ChongLy “Scott” Thao told the AP that his daughter-in-law alerted him Sunday afternoon that U.S. Immigration and Customs Enforcement agents were knocking on the door of his residence in St. Paul. He told her not to open it. Masked agents then forced their way in and pointed guns at the family, yelling at them, Thao recalled.
“I was shaking,” he said. “They didn’t present any warrant, they just broke down the door.”
Amid a massive surge of federal agents into the Twin Cities, immigration authorities are facing backlash from residents and local leaders over warrantless arrests, violent clashes with protesters and the fatal shooting of mother of three Renee Good.
“ICE is not doing what they say they are doing,” said the mayor of St. Paul Kaohly Her, a Hmong American, in a statement about Thao’s arrest. “They’re not going after hardened criminals. They’re going after anyone and everyone in their path. It’s unacceptable and un-American.”
The meeting is filmed
Thao, who has been a U.S. citizen for decades, said that while being detained, he asked his daughter-in-law to find his ID, but the agents told him they didn’t want to see it.
Instead, as his 4-year-old grandson watched and cried, Thao was led outside in handcuffs wearing only sandals and underwear, with only a blanket wrapped around his shoulders.
Videos captured the scene, which included people blowing whistles and horns and neighbors yelling at the more than a dozen gun-wielding officers to leave Thao’s family alone.
Thao said the agents drove him “to the middle of nowhere” and made him get out of the car in the cold so they could photograph him. He said he was afraid they would beat him. He was asked for his ID, which agents had previously prevented him from retrieving.

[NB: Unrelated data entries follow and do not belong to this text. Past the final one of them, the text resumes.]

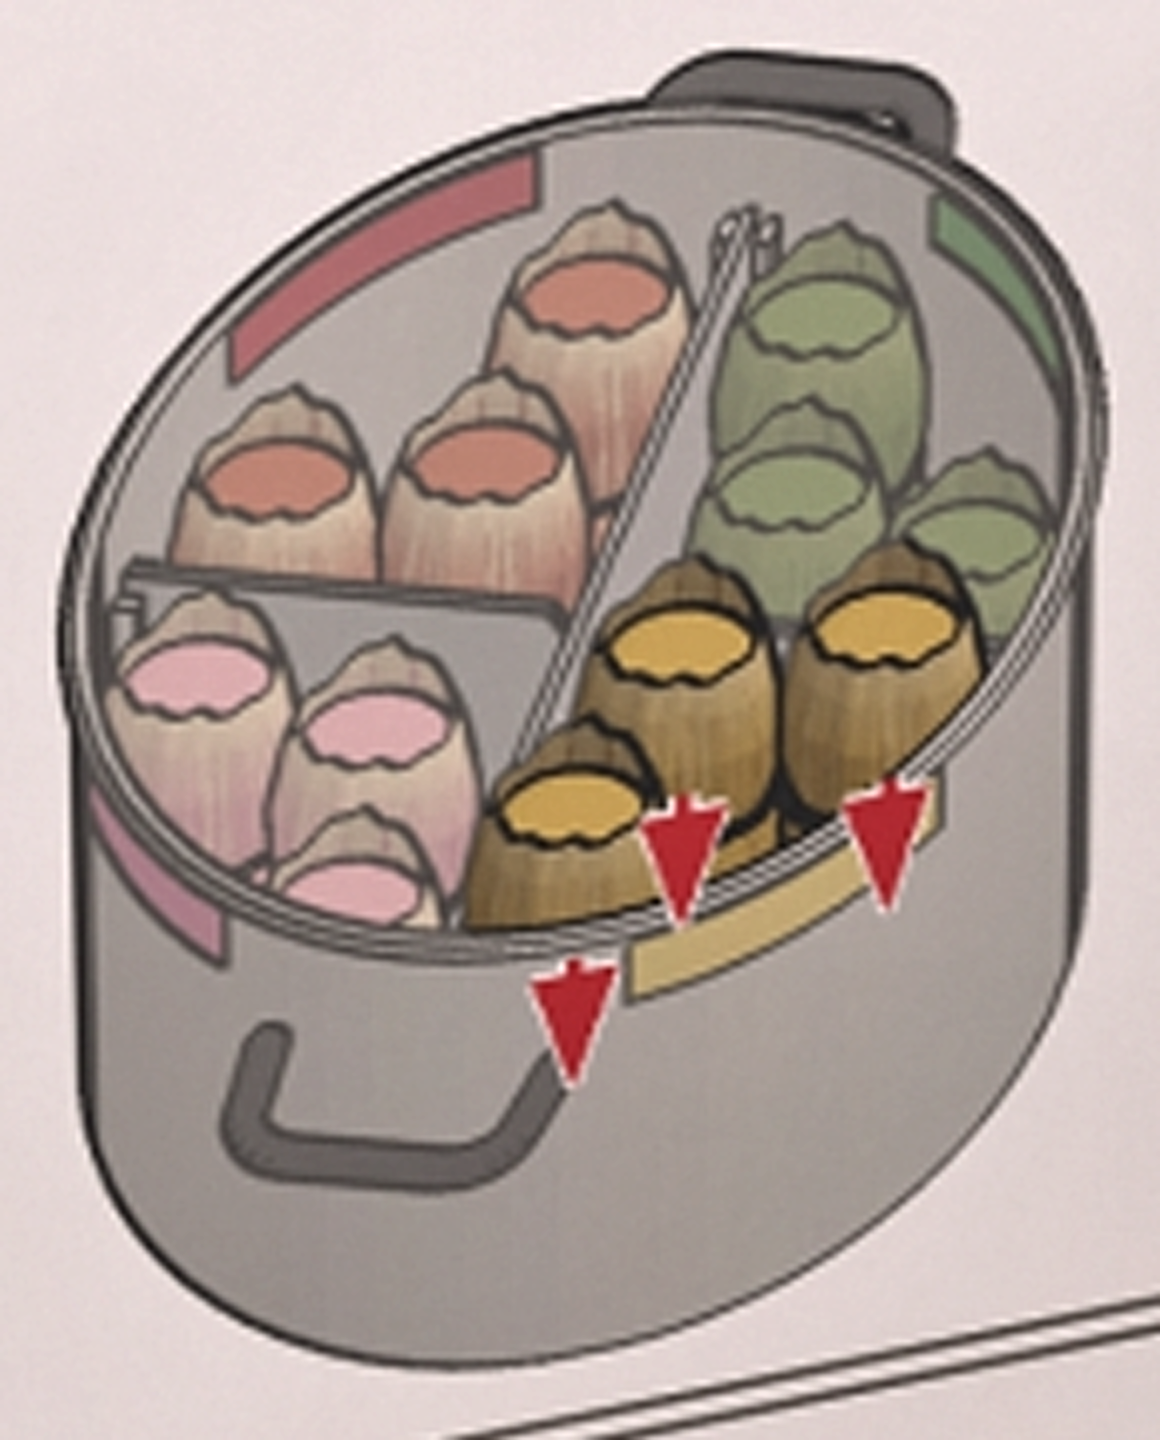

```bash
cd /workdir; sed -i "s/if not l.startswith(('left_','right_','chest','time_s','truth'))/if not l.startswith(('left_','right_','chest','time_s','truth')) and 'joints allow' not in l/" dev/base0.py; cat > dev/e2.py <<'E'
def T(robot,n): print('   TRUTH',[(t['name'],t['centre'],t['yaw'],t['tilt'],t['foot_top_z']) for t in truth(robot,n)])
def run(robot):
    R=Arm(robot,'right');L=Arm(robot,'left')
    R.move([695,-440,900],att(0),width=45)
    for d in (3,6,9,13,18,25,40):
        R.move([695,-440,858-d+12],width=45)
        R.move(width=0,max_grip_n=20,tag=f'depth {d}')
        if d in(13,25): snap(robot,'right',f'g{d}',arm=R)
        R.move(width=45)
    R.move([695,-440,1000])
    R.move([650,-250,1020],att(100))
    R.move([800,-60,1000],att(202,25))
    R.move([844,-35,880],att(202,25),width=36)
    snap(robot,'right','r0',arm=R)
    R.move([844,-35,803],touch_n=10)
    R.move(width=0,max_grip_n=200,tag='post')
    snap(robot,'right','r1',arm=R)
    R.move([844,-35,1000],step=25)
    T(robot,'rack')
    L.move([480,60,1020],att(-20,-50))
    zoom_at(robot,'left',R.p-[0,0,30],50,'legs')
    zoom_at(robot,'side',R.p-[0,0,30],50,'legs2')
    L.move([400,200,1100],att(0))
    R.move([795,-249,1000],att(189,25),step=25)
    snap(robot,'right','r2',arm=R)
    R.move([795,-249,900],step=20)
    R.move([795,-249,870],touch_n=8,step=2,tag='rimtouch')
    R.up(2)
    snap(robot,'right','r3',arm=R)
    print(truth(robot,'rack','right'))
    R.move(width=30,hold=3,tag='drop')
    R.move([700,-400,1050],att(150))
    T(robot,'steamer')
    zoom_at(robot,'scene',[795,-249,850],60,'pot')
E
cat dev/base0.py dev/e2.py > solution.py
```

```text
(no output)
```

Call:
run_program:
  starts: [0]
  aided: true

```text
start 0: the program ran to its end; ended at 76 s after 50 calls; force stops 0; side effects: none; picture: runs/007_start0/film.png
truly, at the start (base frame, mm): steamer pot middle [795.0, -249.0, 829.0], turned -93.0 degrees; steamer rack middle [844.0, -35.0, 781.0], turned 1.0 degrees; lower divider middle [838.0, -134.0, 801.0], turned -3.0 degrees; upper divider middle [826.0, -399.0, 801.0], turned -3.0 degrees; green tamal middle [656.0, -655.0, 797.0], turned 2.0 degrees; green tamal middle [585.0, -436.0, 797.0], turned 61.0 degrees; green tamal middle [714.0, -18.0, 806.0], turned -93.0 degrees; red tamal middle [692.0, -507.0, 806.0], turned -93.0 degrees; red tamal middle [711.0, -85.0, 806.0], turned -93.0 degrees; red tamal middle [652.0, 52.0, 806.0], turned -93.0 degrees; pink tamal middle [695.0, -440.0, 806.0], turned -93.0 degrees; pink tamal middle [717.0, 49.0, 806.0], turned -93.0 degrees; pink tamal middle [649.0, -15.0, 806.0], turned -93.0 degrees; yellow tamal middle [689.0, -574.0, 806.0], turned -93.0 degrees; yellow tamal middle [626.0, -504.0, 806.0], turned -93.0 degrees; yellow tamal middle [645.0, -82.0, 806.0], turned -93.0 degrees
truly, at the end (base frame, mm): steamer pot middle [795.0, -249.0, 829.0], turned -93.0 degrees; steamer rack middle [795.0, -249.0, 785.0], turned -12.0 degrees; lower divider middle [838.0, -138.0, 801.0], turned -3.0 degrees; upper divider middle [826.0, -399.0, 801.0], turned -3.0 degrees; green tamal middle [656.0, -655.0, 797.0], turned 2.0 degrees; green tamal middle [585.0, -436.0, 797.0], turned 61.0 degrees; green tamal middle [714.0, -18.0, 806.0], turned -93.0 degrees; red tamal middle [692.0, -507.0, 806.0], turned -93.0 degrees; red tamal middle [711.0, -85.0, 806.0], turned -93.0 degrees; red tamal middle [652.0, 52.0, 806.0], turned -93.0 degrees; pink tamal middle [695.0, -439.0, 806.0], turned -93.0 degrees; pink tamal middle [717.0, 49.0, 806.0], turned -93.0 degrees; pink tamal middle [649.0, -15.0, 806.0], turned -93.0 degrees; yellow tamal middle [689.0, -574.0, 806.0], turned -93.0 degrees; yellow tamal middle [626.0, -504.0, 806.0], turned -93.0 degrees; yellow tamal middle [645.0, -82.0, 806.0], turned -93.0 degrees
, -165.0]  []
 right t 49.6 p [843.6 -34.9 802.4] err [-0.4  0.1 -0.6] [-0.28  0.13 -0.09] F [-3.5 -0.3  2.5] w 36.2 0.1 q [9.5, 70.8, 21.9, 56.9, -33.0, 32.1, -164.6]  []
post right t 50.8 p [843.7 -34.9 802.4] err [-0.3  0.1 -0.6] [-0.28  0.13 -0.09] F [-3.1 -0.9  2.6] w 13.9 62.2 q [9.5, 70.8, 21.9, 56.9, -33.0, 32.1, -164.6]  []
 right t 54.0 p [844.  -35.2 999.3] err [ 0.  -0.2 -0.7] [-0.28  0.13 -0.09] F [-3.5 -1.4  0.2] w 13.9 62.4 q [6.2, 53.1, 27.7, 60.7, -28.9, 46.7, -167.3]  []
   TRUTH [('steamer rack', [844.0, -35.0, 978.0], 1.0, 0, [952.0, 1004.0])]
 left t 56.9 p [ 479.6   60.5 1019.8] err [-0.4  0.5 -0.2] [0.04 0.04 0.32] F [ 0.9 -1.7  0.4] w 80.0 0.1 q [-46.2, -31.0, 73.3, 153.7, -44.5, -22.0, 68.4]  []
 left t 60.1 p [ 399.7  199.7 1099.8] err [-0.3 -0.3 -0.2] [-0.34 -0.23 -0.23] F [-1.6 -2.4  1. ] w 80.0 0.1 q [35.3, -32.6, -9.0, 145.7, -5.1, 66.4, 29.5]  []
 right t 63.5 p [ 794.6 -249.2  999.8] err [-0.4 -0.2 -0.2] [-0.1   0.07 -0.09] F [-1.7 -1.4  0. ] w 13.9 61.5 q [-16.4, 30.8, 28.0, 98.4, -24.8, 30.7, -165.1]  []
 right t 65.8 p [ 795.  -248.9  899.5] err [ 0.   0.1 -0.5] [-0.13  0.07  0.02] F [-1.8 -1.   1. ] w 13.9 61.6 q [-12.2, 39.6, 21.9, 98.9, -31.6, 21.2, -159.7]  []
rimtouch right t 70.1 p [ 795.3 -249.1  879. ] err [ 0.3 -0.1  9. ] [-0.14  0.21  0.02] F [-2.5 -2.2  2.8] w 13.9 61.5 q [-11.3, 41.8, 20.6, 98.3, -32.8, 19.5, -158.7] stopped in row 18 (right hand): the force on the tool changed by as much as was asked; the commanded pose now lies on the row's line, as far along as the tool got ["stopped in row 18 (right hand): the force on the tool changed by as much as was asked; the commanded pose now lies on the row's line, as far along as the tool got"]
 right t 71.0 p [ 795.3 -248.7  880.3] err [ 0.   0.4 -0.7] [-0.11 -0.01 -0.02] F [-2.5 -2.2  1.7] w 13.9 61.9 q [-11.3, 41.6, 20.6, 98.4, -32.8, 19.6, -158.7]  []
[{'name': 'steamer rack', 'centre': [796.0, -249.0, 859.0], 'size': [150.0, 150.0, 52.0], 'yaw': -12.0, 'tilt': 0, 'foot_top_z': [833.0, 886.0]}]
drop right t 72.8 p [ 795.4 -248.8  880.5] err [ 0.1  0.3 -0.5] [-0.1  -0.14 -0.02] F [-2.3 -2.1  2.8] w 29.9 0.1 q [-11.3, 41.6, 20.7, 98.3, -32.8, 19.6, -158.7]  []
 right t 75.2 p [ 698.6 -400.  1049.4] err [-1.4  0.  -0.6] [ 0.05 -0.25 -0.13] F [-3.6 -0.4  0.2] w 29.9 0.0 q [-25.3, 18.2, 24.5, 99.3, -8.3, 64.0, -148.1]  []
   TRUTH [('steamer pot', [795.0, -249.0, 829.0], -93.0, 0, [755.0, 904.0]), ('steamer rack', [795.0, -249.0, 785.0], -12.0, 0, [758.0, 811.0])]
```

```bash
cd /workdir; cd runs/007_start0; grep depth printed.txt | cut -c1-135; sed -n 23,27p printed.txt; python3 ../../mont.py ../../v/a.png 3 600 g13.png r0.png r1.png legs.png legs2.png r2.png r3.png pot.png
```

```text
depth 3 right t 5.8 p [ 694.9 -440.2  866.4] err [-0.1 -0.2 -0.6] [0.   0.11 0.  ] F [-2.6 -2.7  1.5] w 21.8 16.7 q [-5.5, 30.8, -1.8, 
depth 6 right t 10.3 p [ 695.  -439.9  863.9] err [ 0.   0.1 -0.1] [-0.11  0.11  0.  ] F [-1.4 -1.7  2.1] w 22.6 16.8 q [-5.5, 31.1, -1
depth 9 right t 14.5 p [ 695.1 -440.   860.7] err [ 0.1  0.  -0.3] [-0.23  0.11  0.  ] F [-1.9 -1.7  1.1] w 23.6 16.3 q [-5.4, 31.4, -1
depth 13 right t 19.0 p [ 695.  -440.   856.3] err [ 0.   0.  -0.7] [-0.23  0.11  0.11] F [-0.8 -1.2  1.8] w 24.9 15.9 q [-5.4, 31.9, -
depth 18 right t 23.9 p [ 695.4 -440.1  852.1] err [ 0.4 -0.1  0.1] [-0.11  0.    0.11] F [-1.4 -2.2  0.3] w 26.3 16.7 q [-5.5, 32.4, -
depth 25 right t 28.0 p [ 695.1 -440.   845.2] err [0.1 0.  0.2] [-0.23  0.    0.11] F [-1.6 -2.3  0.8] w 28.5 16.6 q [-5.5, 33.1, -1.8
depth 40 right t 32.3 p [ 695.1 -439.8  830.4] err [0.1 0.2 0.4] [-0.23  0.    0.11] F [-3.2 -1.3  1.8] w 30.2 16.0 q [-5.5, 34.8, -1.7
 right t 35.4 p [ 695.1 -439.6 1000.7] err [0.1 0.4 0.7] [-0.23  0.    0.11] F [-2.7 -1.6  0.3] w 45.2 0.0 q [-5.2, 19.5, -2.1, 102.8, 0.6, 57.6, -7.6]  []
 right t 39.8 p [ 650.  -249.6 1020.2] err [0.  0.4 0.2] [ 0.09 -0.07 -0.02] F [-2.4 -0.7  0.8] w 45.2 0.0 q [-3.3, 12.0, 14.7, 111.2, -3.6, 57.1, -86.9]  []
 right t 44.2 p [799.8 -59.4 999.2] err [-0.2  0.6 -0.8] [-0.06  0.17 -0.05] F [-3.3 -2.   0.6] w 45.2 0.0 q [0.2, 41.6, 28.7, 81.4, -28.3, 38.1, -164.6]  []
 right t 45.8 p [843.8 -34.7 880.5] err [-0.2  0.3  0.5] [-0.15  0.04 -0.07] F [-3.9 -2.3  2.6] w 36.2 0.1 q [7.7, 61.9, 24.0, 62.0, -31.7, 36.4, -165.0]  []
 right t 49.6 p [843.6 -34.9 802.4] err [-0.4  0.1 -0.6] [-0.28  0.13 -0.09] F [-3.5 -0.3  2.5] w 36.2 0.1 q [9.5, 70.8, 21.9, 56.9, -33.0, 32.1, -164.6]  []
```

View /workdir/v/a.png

Eventually, agents realized he was a U.S. citizen with no criminal record, Thao said, and an hour or two later, they brought him back to his home. There they made him show his ID and then he left without apologizing for holding him back or breaking down his door, Thao said.
Homeland Security is defending the operation
The US Department of Homeland Security described the ICE raid on Thao’s home as a “targeted operation” in search of two convicted sex offenders.
“The US citizen resides with these two convicted sex offenders at the site of the operation,” DHS said. “The individual refused to be fingerprinted or facially identified. He matched the description of the targets.”
Thao’s family said in a statement that they “strongly dispute” DHS’s account and “strongly oppose DHS’s attempt to publicly justify this conduct with false and misleading claims.”
Thao told the AP that only he, his son and daughter-in-law, and his grandson live in the rented house. Neither they nor the property owner are on the Minnesota sex offender registry. The nearest sex offender listed as living in the zip code is more than two blocks away.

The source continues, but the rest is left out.